Aus Ende setzen wir Jonas Cohns kaum überbietbar treffendes Wort über Simmel:

 

«Über alles einzelne hinaus ist er der Meister dialektischer Geisteshaltung: der Kern seines Geistes schwebt heiter und klar über der Fülle der Gegenstände, in die er sich doch liebevoll und scharfsichtig zugleich versenkt. Jedes besondere Ding wird ihm Mittelpunkt; aber keines bleibt isoliert stehen, keinem gibt sich der Geist gefangen.
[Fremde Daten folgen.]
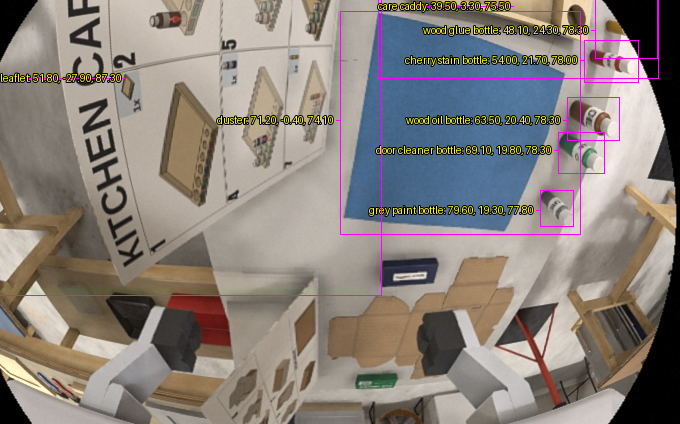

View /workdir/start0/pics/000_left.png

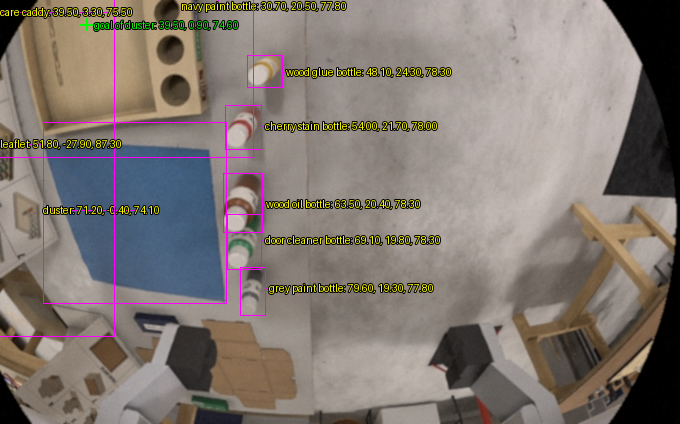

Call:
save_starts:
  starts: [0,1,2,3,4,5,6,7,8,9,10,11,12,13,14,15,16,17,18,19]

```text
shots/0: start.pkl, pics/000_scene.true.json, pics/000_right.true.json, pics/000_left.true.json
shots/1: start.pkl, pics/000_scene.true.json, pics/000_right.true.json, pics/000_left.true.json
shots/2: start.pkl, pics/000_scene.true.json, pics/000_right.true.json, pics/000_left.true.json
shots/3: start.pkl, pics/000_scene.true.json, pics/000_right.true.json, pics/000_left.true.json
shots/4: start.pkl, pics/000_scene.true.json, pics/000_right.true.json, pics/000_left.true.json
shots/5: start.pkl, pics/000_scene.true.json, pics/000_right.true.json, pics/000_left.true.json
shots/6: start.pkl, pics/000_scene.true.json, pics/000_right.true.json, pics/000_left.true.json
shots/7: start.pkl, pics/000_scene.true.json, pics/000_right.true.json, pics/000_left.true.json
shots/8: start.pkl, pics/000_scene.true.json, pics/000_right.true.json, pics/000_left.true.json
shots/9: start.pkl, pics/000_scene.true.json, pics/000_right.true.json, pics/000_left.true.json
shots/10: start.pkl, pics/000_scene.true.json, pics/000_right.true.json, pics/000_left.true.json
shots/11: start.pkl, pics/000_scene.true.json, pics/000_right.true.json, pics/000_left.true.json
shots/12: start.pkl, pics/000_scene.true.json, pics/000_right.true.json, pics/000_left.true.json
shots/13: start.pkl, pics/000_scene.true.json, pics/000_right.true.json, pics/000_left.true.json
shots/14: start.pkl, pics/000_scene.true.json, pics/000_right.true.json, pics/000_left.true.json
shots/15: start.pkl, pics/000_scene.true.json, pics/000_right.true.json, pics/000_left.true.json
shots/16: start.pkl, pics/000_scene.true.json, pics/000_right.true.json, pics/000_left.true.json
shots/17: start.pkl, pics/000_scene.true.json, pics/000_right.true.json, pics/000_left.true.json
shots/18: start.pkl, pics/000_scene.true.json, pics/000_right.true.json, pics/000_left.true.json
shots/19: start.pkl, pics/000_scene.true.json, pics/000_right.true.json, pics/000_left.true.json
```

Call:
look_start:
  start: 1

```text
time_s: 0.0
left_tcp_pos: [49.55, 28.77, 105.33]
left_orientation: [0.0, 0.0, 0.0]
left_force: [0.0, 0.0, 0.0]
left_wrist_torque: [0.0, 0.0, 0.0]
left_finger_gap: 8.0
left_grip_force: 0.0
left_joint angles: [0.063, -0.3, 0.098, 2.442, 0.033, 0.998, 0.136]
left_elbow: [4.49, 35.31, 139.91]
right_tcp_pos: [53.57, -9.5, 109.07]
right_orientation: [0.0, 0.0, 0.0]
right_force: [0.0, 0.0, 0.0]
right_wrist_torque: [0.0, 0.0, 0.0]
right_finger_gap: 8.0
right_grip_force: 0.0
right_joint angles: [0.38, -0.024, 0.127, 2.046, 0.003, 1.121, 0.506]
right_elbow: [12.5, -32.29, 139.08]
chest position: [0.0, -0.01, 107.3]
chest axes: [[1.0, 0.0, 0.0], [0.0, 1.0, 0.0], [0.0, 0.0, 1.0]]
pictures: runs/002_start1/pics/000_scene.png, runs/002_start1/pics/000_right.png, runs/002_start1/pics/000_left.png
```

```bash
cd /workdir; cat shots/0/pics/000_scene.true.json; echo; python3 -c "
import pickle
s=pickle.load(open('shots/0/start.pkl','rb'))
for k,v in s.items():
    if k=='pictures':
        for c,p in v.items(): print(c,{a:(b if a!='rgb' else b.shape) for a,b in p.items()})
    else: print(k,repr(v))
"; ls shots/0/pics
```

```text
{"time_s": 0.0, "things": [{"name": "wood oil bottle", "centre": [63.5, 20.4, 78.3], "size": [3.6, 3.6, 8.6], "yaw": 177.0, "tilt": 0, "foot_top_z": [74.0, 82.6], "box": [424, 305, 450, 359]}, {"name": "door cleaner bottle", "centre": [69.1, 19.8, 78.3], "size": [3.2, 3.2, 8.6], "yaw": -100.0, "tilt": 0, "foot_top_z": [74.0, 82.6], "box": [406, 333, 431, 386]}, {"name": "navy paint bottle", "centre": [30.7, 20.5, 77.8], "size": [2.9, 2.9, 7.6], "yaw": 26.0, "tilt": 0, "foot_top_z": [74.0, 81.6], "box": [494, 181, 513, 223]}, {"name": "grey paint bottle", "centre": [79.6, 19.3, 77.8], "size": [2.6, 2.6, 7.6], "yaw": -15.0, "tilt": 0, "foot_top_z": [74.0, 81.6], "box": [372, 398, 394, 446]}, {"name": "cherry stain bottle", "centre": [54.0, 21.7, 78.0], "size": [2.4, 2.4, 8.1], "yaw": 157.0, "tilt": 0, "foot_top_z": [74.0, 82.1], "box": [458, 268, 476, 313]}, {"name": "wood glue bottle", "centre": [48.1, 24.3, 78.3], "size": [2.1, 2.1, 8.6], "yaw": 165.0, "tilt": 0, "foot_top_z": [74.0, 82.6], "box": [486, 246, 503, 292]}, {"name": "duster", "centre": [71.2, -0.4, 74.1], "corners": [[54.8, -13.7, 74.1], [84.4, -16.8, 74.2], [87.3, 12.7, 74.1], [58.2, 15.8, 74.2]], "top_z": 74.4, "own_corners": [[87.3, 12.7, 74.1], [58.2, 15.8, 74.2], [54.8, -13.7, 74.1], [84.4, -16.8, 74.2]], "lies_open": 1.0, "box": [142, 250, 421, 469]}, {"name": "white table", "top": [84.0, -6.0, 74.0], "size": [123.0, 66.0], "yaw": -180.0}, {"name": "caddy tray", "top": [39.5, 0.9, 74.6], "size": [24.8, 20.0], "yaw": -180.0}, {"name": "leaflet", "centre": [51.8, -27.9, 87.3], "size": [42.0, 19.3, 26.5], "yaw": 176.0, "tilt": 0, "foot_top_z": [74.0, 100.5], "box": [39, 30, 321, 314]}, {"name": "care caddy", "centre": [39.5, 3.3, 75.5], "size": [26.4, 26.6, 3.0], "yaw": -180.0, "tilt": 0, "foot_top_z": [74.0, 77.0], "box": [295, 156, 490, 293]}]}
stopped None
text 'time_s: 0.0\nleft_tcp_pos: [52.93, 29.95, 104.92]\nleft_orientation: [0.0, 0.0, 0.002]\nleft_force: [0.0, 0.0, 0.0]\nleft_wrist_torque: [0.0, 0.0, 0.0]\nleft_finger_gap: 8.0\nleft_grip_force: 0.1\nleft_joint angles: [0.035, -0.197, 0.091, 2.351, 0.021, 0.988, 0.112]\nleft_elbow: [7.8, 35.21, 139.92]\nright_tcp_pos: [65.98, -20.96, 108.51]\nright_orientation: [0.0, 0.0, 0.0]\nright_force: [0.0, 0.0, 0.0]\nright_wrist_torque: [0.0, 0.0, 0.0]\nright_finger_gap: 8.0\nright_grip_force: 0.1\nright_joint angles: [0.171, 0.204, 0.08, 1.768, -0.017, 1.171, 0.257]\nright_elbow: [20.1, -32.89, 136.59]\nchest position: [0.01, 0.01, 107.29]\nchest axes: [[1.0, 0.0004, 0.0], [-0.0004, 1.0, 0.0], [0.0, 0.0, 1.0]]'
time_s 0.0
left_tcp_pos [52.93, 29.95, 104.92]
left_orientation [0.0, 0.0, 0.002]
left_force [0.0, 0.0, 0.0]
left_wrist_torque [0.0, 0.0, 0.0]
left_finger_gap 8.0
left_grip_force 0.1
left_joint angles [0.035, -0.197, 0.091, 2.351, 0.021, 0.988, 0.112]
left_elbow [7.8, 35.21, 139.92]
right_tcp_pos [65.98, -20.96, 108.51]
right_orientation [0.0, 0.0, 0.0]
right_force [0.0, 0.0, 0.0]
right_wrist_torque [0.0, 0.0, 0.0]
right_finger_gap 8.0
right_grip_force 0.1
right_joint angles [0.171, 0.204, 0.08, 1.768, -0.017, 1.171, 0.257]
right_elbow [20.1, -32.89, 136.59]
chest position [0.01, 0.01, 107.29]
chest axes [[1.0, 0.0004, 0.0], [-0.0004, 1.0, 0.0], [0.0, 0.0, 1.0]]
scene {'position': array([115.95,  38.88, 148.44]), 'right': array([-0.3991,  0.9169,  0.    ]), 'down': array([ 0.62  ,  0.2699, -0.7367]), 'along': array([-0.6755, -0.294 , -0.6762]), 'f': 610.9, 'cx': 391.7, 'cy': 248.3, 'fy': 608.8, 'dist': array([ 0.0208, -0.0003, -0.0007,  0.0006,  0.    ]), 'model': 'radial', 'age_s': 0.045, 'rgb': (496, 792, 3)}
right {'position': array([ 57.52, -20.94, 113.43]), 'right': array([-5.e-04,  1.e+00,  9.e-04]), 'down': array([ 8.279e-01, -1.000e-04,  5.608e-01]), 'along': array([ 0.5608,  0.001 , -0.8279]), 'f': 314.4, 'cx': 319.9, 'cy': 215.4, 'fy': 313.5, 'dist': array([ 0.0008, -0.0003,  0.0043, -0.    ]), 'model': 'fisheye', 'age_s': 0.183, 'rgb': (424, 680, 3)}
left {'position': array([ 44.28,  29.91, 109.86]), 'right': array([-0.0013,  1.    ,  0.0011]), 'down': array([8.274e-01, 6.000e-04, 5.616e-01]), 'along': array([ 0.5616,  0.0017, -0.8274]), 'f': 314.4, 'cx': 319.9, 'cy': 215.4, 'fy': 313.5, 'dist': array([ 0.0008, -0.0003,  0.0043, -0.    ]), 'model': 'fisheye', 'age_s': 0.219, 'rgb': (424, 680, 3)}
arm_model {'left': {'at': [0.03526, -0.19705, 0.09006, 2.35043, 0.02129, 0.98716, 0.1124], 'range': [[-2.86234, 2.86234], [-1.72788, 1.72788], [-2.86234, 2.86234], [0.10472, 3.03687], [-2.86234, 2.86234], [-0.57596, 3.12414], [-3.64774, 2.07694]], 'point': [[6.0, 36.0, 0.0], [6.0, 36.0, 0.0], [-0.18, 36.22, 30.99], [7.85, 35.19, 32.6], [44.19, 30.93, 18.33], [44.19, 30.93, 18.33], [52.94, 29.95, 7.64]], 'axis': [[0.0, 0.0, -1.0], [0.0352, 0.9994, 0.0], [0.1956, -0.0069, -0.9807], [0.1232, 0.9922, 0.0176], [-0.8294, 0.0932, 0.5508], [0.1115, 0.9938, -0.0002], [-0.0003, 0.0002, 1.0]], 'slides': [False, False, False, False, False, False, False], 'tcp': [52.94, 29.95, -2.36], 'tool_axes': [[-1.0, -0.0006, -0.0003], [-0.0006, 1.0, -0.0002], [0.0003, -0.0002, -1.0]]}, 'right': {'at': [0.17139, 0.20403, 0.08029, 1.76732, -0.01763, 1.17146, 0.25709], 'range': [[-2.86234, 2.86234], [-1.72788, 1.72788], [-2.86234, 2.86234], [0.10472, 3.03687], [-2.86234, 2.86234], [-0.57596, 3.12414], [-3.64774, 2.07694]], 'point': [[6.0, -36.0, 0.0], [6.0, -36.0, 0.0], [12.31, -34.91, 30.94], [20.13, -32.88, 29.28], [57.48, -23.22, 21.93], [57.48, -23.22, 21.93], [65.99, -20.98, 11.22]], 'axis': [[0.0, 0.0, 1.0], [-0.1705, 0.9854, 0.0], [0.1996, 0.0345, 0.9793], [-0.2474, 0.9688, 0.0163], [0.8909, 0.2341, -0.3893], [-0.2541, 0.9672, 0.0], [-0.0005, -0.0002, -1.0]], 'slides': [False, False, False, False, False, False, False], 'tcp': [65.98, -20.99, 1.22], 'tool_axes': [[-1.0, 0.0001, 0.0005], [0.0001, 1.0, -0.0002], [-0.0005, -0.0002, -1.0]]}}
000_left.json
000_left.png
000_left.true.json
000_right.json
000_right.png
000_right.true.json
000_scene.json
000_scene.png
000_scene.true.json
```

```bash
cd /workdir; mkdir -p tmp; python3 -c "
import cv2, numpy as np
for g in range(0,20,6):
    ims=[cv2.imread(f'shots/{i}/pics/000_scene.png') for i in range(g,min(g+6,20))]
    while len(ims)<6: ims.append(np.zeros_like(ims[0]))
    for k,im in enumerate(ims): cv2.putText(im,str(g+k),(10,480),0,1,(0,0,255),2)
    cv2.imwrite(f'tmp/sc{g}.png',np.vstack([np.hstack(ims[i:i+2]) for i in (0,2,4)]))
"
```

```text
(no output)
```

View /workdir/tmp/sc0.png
Dabei nimmt dieser Philosoph immer an Reichtum zu, ohne je seine Freiheit, seine Unabhängigkeit zu verlieren; anfangs scheint es, als seien die Gegenstände seines Nachdenkens nur beliebige Anlässe, seinen Scharfsinn zu üben; aber mehr und mehr gibt er sich ihnen zugleich hin; die spielerische wie die zersetzende Haltung weicht einer echten Liebe, und aus dieser heraus gewinnt der freieste Geist tiefe Frömmigkeit.»

 

 

 

 

Georg Simmel

AUS DEM NACHGELASSENEN TAGEBUCH

 

Unter den vielen Menschen, die an ihrem Werk arbeiten, sind wenige, an denen ihr Werk arbeitet.

 

*

 

Alles ist erlaubt außer dem Frivolen und dem Langweiligen. Aber für sehr viele Menschen ist es ganz unmöglich, eines von beiden zu vermeiden, ohne in das andre zu fallen.

 

*

 

In der Toleranz liegt immer ein Hochmut. Wenn Du noch so frech Nein sagst, stellst Du Dich doch noch auf einen Boden mit dem, der Ja gesagt hat. Aber wenn Du ihn tolerierst, bist Du sein Gönner.